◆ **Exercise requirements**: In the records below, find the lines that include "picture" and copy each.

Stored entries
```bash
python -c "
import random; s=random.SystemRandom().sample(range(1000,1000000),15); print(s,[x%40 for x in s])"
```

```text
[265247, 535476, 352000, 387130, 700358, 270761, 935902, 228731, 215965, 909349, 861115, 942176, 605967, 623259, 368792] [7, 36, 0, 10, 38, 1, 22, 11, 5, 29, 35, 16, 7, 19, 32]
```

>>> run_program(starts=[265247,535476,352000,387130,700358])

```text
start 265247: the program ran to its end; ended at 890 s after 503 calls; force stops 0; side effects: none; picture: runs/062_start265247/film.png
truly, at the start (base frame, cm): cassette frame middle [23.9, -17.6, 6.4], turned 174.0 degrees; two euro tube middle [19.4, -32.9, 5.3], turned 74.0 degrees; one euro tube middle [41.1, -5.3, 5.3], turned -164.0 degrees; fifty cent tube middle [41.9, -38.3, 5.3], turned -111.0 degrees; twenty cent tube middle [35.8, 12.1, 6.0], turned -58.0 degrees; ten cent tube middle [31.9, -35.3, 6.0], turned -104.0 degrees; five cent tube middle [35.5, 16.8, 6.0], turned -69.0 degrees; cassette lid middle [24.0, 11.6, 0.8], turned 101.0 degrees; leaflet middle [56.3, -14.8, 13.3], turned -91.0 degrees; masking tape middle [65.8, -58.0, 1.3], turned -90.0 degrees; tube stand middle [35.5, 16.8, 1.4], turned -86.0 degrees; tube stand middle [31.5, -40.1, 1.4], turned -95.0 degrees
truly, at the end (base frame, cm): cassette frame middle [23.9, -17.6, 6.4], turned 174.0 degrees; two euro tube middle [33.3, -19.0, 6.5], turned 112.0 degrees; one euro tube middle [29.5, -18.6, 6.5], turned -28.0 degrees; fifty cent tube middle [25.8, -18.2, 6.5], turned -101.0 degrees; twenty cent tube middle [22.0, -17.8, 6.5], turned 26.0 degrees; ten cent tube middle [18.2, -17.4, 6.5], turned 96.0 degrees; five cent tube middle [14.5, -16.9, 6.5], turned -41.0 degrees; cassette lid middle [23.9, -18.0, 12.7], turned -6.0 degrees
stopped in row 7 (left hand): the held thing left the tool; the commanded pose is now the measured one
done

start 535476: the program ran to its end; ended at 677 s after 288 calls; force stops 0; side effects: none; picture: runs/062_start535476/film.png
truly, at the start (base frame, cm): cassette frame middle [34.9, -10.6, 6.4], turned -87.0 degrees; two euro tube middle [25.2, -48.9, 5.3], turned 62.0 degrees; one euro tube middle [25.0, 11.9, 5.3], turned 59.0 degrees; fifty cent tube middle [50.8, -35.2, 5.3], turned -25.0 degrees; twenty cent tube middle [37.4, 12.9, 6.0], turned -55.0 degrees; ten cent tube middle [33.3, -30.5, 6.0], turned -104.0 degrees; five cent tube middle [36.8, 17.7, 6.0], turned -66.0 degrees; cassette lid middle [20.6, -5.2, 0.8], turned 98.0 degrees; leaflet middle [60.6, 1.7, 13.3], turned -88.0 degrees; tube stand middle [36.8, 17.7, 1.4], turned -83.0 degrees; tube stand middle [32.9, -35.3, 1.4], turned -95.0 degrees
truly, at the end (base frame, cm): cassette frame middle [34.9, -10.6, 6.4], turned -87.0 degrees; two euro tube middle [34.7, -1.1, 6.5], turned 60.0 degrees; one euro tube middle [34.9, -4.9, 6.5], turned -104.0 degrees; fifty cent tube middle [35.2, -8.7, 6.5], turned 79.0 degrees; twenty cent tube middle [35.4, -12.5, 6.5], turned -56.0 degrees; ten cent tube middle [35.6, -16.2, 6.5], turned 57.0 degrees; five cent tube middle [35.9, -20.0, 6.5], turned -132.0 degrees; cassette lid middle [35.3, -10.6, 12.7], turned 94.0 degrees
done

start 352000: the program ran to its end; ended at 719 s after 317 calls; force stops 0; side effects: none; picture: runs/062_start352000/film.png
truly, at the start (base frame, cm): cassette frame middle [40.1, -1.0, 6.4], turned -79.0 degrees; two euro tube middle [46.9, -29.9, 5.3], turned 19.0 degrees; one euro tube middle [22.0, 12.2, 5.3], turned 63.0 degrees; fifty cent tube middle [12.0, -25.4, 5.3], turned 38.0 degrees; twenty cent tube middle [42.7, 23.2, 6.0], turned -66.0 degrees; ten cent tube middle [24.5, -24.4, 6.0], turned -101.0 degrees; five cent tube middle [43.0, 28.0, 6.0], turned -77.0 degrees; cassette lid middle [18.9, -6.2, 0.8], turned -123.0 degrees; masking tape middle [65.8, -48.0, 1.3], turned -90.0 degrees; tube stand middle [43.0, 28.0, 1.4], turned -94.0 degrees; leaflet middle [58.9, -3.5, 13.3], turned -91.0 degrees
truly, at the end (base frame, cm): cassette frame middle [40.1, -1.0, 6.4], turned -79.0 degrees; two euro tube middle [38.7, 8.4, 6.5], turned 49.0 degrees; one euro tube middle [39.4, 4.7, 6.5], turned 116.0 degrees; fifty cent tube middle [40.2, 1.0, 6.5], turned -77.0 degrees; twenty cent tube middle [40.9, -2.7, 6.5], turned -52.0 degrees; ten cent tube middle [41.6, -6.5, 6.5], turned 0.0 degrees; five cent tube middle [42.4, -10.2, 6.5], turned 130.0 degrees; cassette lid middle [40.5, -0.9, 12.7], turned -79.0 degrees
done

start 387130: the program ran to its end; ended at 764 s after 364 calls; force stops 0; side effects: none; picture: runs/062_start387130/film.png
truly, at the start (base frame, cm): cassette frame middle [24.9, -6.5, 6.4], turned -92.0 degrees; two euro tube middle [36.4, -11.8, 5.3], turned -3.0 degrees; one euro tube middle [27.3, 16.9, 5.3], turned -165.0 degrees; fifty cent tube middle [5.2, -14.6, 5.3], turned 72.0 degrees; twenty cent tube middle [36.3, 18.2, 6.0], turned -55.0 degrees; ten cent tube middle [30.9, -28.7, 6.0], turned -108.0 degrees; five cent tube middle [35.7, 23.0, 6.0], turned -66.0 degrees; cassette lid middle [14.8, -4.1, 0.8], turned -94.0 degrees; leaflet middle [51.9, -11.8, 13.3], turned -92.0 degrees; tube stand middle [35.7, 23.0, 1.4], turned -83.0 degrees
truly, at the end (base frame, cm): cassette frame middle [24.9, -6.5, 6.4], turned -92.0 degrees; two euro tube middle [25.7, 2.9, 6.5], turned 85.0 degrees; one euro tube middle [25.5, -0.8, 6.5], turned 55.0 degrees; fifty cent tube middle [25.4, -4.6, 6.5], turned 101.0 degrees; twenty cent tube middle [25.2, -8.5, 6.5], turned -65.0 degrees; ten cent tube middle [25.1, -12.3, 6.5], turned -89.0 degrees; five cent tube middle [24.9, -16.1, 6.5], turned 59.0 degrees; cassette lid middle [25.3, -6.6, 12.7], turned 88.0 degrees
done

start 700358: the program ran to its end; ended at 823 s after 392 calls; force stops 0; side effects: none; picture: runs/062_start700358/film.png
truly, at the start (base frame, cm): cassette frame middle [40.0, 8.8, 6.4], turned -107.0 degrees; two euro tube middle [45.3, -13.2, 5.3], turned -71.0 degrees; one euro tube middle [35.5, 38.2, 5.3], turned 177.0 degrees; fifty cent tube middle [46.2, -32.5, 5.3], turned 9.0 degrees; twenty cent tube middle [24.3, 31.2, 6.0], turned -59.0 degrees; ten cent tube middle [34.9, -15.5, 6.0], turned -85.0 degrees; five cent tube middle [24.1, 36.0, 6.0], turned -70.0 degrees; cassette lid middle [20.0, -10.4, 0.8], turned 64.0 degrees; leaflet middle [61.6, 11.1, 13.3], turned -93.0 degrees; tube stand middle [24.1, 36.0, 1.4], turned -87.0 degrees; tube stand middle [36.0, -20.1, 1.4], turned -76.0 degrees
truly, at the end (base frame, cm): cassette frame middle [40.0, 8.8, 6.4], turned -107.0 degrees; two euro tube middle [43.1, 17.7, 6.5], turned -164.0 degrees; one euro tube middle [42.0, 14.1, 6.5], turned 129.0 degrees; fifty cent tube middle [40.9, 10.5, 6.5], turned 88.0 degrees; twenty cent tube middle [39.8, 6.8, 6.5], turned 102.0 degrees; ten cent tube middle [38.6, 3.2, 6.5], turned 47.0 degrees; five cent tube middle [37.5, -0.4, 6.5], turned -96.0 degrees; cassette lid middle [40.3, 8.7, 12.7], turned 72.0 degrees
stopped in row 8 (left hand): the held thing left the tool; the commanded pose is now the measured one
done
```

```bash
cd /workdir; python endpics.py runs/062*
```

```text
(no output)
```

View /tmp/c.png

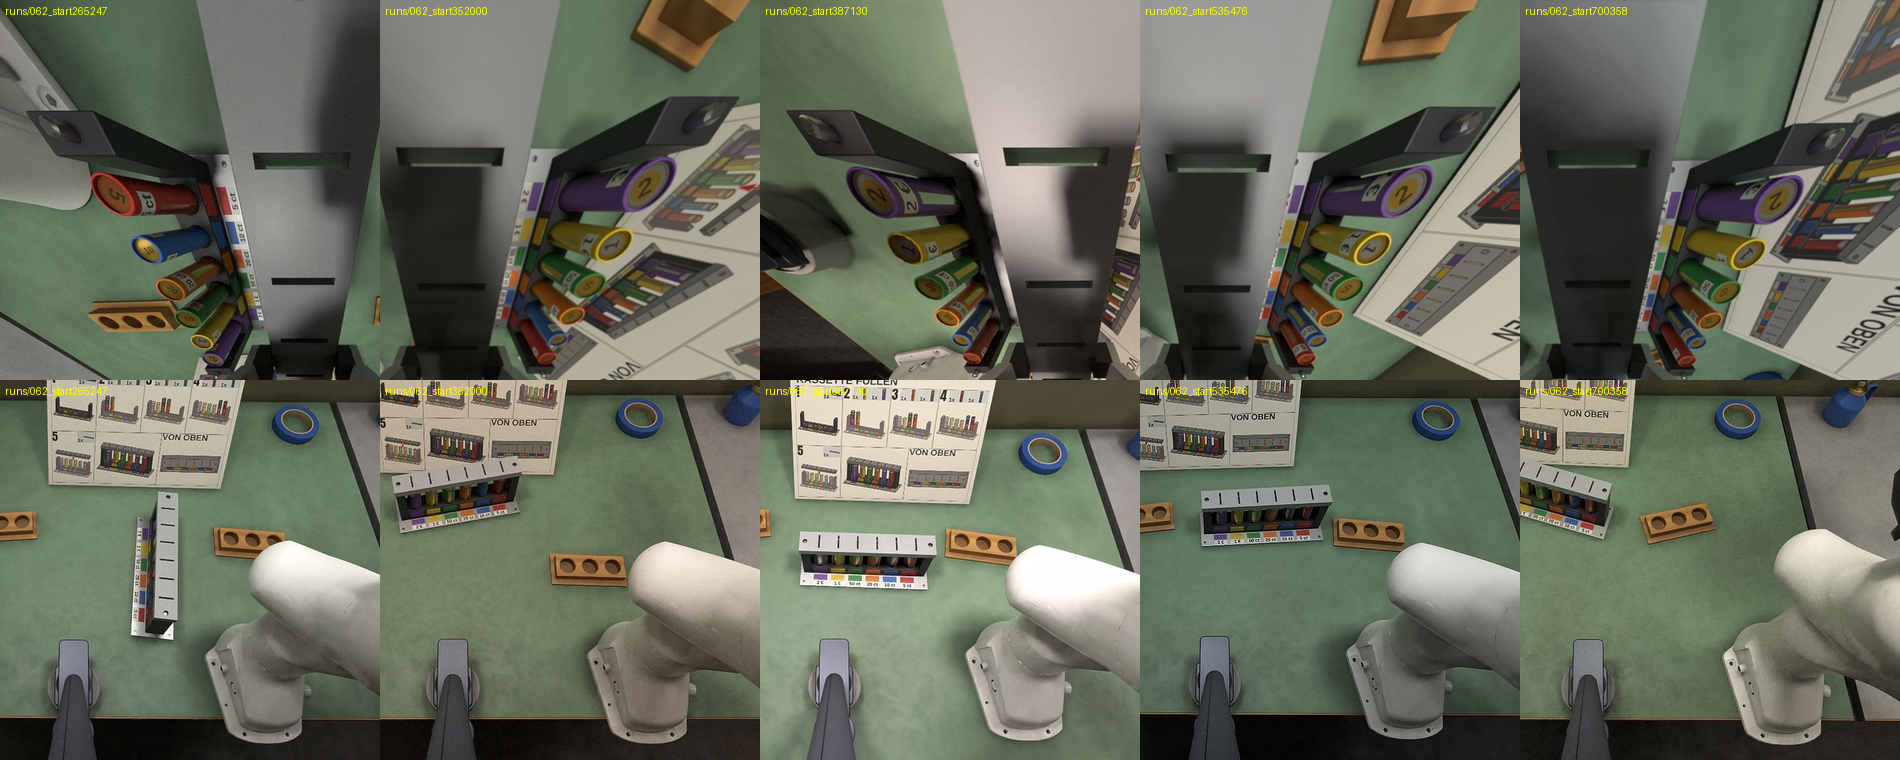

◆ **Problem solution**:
start 265247: the program ran to its end; ended at 890 s after 503 calls; force stops 0; side effects: none; picture: runs/062_start265247/film.png
start 535476: the program ran to its end; ended at 677 s after 288 calls; force stops 0; side effects: none; picture: runs/062_start535476/film.png
start 352000: the program ran to its end; ended at 719 s after 317 calls; force stops 0; side effects: none; picture: runs/062_start352000/film.png
start 387130: the program ran to its end; ended at 764 s after 364 calls; force stops 0; side effects: none; picture: runs/062_start387130/film.png
start 700358: the program ran to its end; ended at 823 s after 392 calls; force stops 0; side effects: none; picture: runs/062_start700358/film.png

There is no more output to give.